Achète de l'eau sur le parcours. Ça fait vivre le petit commerce
local, ça permet d'arriver sans sac à dos et de te rincer les
yeux au cas où tu aurais le vent de face quand vont pleuvoir les
lacrymos, qui font pleurer même si elles éclatent à 200 m.
Si tu veux t'approcher à 100 m, privilégie le masque de plongée
et le foulard mouillé. Plus près, il faut un masque
respiratoire.
Attation ! Tu peux te faire tchourer ce matériel par la police –
même le foulard – avant d’avoir atteint lieu de rassemblement.
Des dosettes de Dacryosérum peuvent même être la preuve
indéniable que tu vas participer à un rassemblement ayant pour
but de troubler gravement l'ordre public et de faire s'abattre
la peste et les sauterelles sur notre beau pays. Mais tu peux
les acheter sur le parcours. Ça fait vivre le petit commerce
local.
Généralement, la police explore les sacs à dos mais fouille
rarement au corps les gens allant manifester. Donc, évite le sac
– assez gênant s'il faut décamper – et porte le petit matériel
sur toi.
Ou bien trouve auparavant une planque dans une rue sur le
parcours de la manifestation pour y dissimuler tes petites
affaires de protection. Derrière une poubelle, par exemple.
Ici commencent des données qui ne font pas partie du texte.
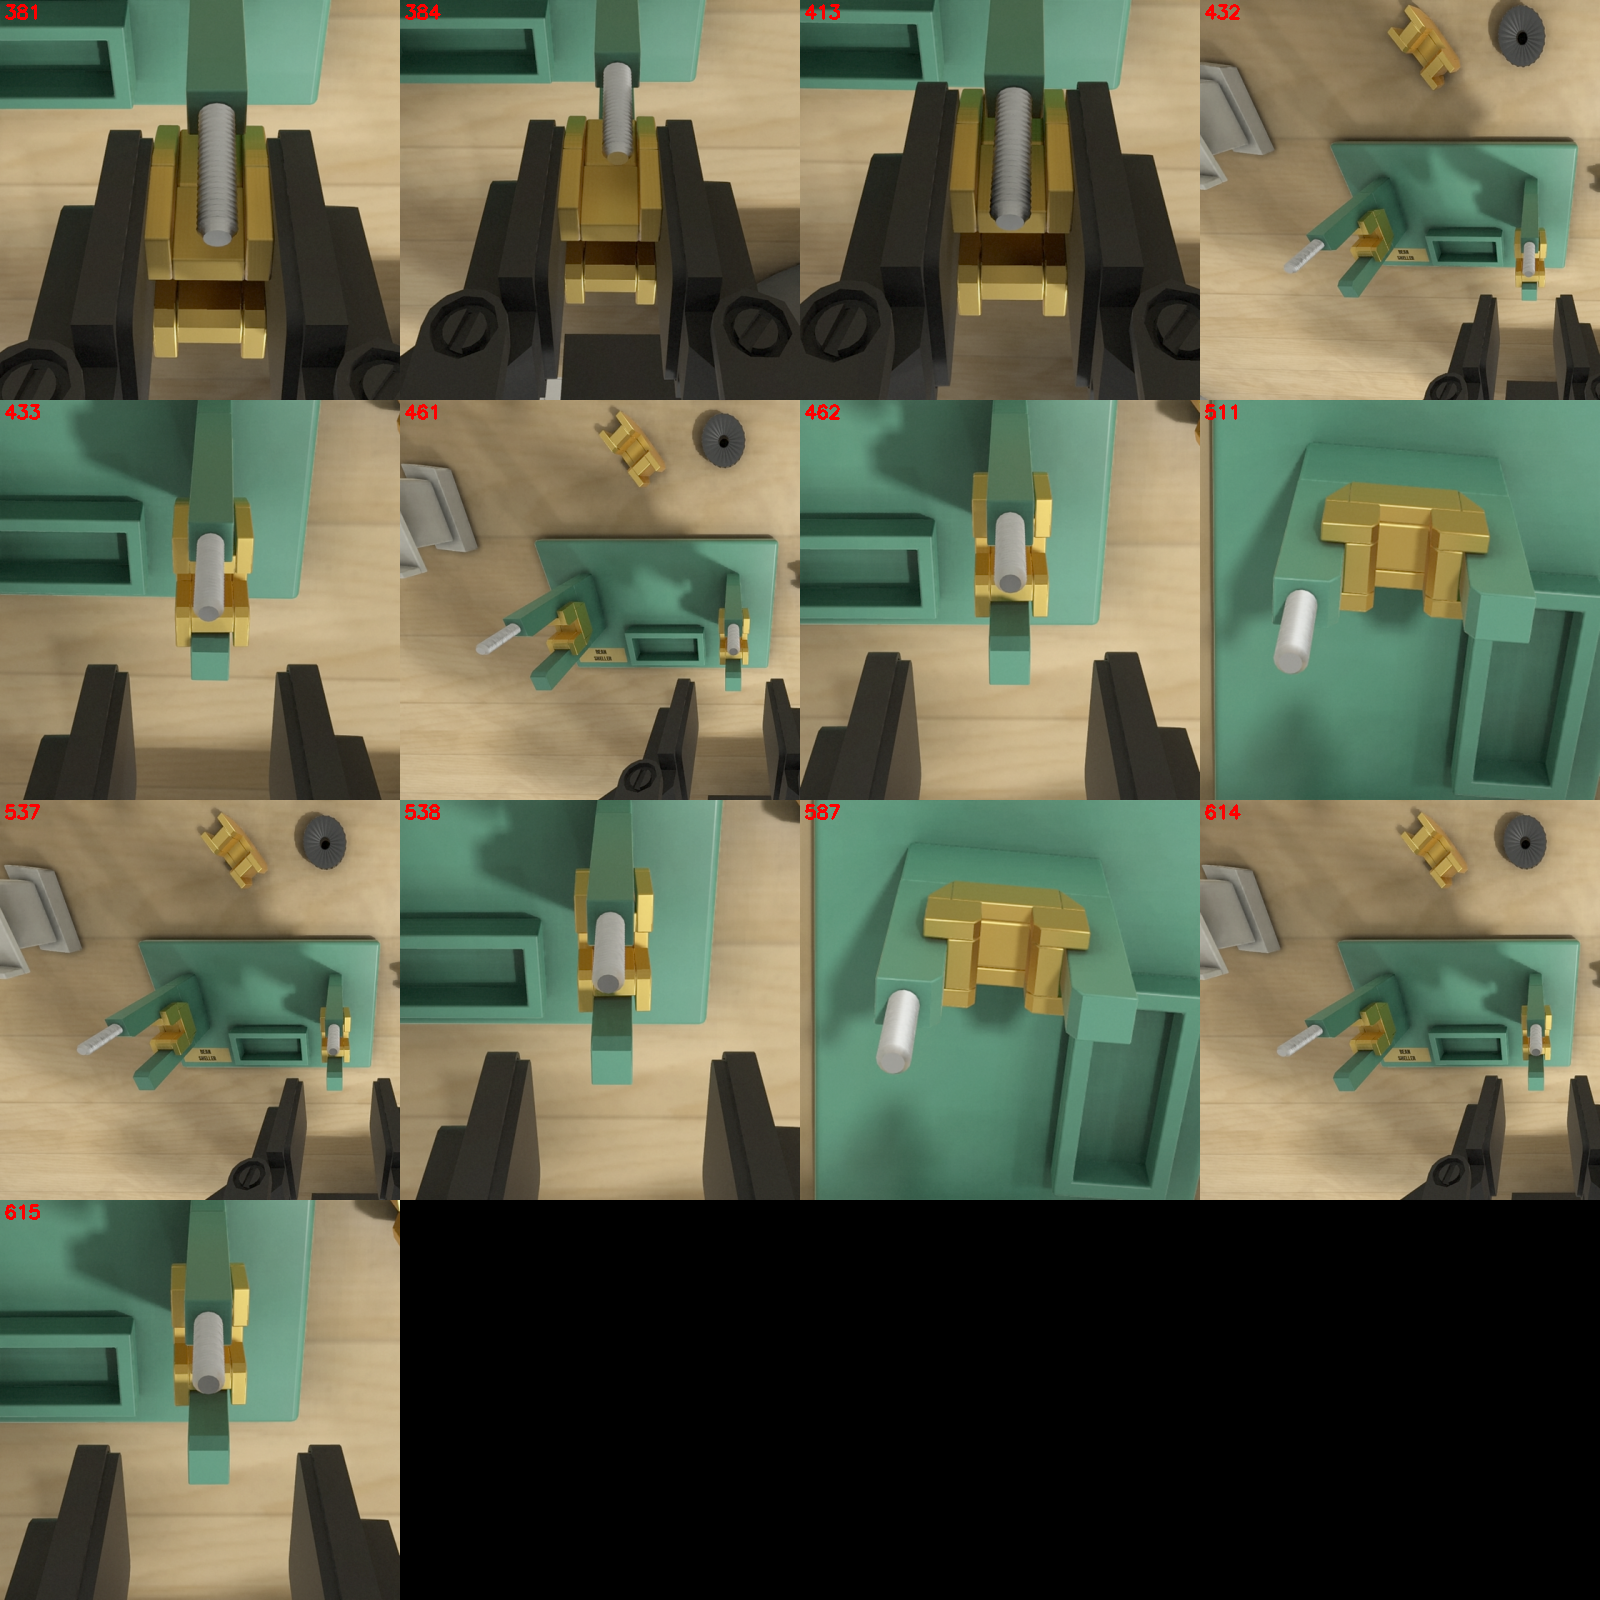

Ou bien emprunte les petites rues pour te rendre au point de
départ de la manifestation (sauf que samedi dernier j’ai croisé
dans une petite rue pour me rendre au point de départ de la
manifestation une dizaine de gars de la BAC qui se préparaient…
J’ai rarement pris autant l’air de rien.)
Ou bien rejoins la manifestation en cours de route après l'avoir
attendue dans un café. Ça fait vivre le petit commerce local.
Évite d'emporter un Opinel, un club de golf, une
moissonneuse-batteuse, une scie à chantourner, ta belle-mère, ou
tout autre objet tranchant ou contondant.
Prends ta carte d'identité au cas où tu te ferais gauler. Ne
prends pas de carte de crédit mais du liquide.
Ne prends pas tes clefs de voiture. Laisse-les à l’intérieur de
ton pare-choc. Privilégie un parking souterrain.
Ne prends pas ton portable si tu ne veux pas que tous tes
contacts se retrouvent entre les mains de la police, notamment
si tu es militant. Prends un vieux portable avec ta carte SIM.
Ou prends un portable pas cher avec carte.
Écris sur ton bras le numéro de portable de ton avocat – il est
rarement à son cabinet le samedi soir – et d'un contact de
confiance.
Prends des vêtements neutres et chauds, et des chaussures
confortables qui ne prennent pas l'eau. Si tu es une fille, mets
une brassière plutôt qu'un soutif. On peut te demander de le
retirer au commissariat si tu te fais gauler.
Pour ceux qui veulent s'amuser avec le canon à eau, prévoyez des
affaires de rechange que vous confierez à un ami moins con que
vous qui restera sur l'arrière.
Il est utile de prendre des gants pour ne pas s'abimer les mains
si l'on tombe, et un bonnet pour ne pas se prendre directement
sur le crâne une cartouche de lacrymo tombée du ciel.
Les plus audacieux peuvent porter un casque de vélo, voire un
casque de spéléo, mais un magistrat a d'ordinaire quelques bases
en topographie locale et il est difficile de lui faire gober
qu'il existe une grotte préhistorique souterraine à proximité
d'un point de fixation policière.
Ça peut paraître un détail pour vous, mais pour moi ça veut dire
beaucoup si vous pouvez passer une bonne manif.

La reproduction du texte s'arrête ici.